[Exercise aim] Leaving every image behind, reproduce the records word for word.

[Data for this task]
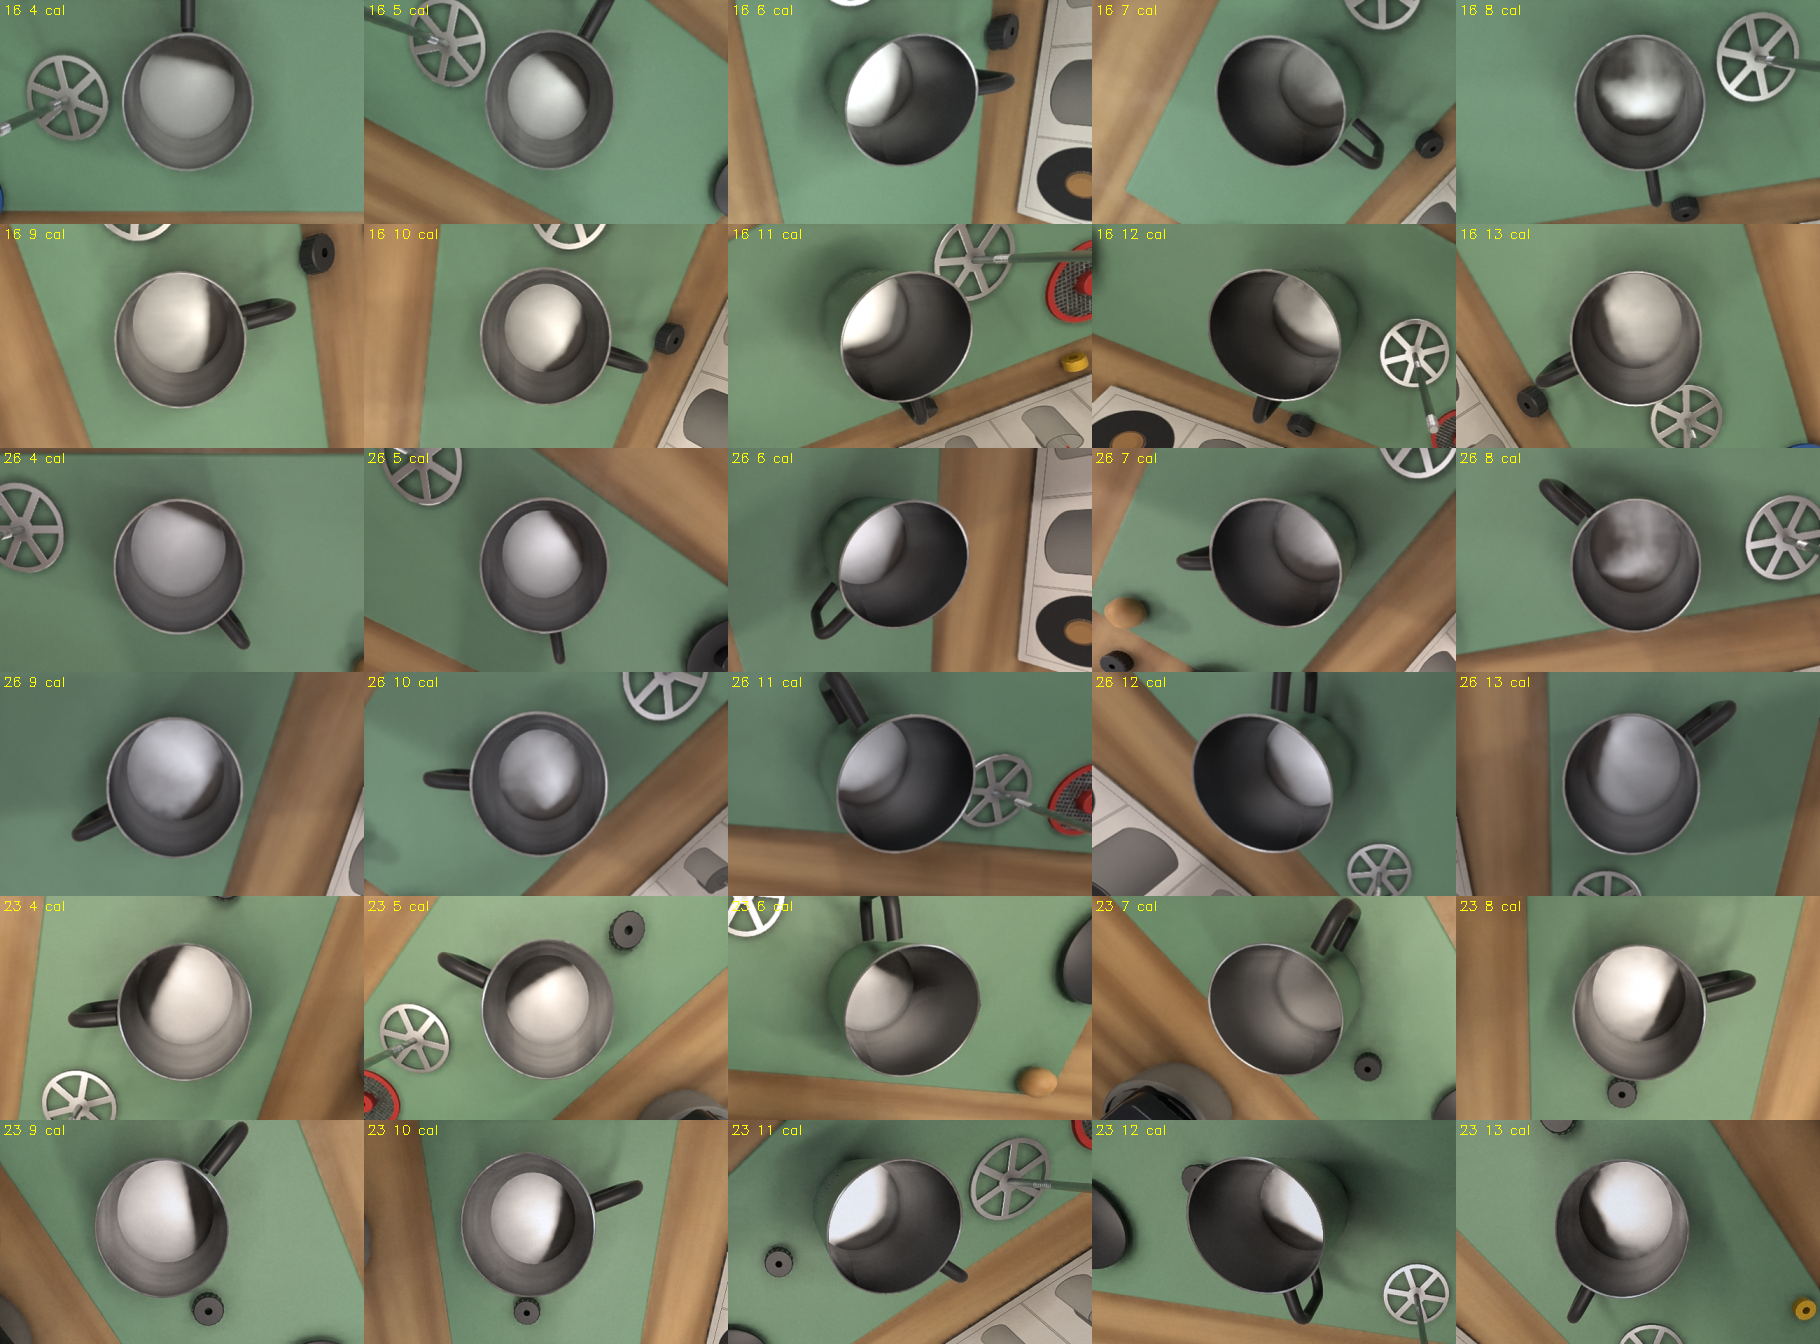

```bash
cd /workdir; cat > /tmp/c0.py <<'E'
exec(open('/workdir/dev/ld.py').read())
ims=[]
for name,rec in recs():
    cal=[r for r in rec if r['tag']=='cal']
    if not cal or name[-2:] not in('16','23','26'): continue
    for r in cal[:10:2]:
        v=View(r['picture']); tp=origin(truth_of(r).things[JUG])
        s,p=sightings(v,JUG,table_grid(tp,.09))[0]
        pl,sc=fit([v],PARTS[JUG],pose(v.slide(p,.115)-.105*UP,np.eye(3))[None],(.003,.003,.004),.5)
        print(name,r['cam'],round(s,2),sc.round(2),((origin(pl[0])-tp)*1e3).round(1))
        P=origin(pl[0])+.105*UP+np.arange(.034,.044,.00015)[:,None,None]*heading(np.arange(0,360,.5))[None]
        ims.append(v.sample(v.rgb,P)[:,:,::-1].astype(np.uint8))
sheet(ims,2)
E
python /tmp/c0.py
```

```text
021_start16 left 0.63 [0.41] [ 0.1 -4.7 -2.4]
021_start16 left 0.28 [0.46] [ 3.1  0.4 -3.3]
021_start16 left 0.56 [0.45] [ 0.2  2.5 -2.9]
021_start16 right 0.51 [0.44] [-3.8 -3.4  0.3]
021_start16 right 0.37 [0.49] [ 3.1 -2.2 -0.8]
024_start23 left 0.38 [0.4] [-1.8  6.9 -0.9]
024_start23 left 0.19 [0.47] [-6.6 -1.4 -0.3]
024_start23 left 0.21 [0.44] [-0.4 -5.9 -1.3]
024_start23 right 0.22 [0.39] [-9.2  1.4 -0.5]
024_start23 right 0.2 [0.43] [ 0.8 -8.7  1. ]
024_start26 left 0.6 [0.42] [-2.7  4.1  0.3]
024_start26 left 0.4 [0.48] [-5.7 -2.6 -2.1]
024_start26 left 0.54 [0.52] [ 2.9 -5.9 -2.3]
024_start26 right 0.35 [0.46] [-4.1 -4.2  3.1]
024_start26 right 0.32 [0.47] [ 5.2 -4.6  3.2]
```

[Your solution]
```bash
cd /workdir; cat > /tmp/c0.py <<'E'
exec(open('/workdir/dev/ld.py').read())
ims=[]
for name,rec in recs():
    cal=[r for r in rec if r['tag']=='cal']
    if not cal or name[-2:] not in('16','23','26'): continue
    for r in cal[:10:2]:
        v=View(r['picture']); tp=origin(truth_of(r).things[JUG])
        s,p=sightings(v,JUG,table_grid(tp,.09))[0]
        pl,sc=fit([v],PARTS[JUG],pose(v.slide(p,.115)-.105*UP,np.eye(3))[None],(.003,.003,.004),.5)
        print(name,r['cam'],round(s,2),sc.round(2),((origin(pl[0])-tp)*1e3).round(1))
        P=origin(pl[0])+.105*UP+np.arange(.034,.044,.00015)[:,None,None]*heading(np.arange(0,360,.5))[None]
        ims.append(v.sample(v.rgb,P)[:,:,::-1].astype(np.uint8))
sheet(ims,2)
E
python /tmp/c0.py
```

```text
021_start16 left 0.63 [0.41] [ 0.1 -4.7 -2.4]
021_start16 left 0.28 [0.46] [ 3.1  0.4 -3.3]
021_start16 left 0.56 [0.45] [ 0.2  2.5 -2.9]
021_start16 right 0.51 [0.44] [-3.8 -3.4  0.3]
021_start16 right 0.37 [0.49] [ 3.1 -2.2 -0.8]
024_start23 left 0.38 [0.4] [-1.8  6.9 -0.9]
024_start23 left 0.19 [0.47] [-6.6 -1.4 -0.3]
024_start23 left 0.21 [0.44] [-0.4 -5.9 -1.3]
024_start23 right 0.22 [0.39] [-9.2  1.4 -0.5]
024_start23 right 0.2 [0.43] [ 0.8 -8.7  1. ]
024_start26 left 0.6 [0.42] [-2.7  4.1  0.3]
024_start26 left 0.4 [0.48] [-5.7 -2.6 -2.1]
024_start26 left 0.54 [0.52] [ 2.9 -5.9 -2.3]
024_start26 right 0.35 [0.46] [-4.1 -4.2  3.1]
024_start26 right 0.32 [0.47] [ 5.2 -4.6  3.2]
```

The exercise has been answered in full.